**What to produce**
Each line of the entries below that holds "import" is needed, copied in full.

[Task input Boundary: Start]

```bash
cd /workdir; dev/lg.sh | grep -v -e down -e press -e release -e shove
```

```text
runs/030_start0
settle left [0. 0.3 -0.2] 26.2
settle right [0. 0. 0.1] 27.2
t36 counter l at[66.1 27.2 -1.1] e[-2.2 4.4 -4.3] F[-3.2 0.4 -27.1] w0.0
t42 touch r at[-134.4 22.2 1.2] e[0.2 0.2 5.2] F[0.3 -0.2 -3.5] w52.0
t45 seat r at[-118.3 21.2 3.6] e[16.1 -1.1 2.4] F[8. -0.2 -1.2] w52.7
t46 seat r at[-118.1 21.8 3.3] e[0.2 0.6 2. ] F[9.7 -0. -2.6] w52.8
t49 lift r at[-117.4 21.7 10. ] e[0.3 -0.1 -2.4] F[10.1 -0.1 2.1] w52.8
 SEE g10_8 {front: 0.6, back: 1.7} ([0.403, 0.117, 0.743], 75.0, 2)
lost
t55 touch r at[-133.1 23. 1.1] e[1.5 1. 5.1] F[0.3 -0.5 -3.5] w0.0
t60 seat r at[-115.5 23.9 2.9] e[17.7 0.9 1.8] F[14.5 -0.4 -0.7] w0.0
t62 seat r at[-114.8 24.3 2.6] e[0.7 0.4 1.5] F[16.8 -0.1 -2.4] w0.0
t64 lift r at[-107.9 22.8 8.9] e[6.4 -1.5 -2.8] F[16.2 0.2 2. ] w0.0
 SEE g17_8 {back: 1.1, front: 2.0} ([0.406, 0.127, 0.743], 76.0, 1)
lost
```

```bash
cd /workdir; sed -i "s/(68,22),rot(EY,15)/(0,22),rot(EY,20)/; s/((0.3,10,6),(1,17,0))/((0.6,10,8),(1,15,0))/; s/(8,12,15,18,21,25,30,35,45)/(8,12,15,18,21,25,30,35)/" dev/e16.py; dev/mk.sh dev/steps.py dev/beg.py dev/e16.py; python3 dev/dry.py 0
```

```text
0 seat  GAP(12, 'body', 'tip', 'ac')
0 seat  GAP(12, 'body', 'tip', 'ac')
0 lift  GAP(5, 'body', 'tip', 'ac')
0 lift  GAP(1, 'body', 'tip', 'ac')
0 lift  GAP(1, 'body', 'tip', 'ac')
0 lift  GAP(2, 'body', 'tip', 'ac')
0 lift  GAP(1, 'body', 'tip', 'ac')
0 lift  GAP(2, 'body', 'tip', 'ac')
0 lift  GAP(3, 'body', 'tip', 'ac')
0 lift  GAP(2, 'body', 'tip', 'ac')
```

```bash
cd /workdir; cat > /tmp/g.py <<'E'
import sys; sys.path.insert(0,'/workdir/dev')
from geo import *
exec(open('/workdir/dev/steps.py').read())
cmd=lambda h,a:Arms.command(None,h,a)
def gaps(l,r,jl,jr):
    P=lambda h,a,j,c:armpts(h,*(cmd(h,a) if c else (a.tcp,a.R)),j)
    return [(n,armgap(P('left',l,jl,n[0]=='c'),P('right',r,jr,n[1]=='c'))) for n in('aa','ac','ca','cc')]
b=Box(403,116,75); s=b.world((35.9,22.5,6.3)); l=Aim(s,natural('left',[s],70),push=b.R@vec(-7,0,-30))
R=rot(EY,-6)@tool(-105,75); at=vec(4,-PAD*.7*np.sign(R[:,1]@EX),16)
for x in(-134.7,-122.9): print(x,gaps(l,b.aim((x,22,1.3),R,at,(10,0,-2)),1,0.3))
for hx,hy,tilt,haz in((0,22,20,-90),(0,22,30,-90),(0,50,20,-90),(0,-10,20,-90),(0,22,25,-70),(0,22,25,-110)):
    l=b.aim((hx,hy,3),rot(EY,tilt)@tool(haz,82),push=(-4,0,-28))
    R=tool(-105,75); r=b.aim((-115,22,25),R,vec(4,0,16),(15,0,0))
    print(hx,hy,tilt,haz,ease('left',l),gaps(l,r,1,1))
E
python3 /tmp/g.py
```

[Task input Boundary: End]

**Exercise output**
import sys; sys.path.insert(0,'/workdir/dev')
from geo import *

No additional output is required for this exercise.